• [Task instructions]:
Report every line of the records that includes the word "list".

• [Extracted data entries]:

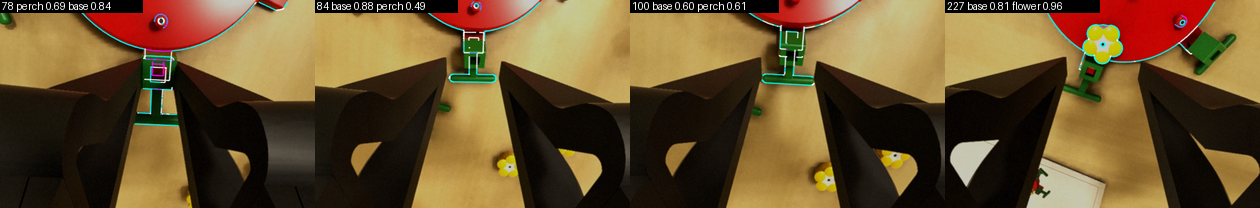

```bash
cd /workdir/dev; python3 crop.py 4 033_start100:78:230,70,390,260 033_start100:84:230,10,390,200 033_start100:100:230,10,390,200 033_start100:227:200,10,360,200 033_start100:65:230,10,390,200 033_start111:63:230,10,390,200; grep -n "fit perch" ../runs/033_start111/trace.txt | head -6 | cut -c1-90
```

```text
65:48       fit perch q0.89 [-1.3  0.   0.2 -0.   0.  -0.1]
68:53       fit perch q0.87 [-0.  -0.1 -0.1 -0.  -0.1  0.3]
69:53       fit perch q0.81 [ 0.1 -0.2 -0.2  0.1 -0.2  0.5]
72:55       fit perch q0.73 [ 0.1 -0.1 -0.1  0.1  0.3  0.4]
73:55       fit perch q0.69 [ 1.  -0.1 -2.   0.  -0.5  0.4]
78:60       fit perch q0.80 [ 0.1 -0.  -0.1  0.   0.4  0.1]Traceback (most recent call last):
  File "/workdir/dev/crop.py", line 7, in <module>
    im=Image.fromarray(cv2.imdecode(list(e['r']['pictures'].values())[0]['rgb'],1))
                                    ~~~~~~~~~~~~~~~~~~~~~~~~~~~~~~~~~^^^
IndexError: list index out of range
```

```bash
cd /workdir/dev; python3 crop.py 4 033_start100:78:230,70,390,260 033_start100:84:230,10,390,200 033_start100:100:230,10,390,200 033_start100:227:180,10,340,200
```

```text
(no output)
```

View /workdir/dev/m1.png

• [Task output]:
    im=Image.fromarray(cv2.imdecode(list(e['r']['pictures'].values())[0]['rgb'],1))
IndexError: list index out of range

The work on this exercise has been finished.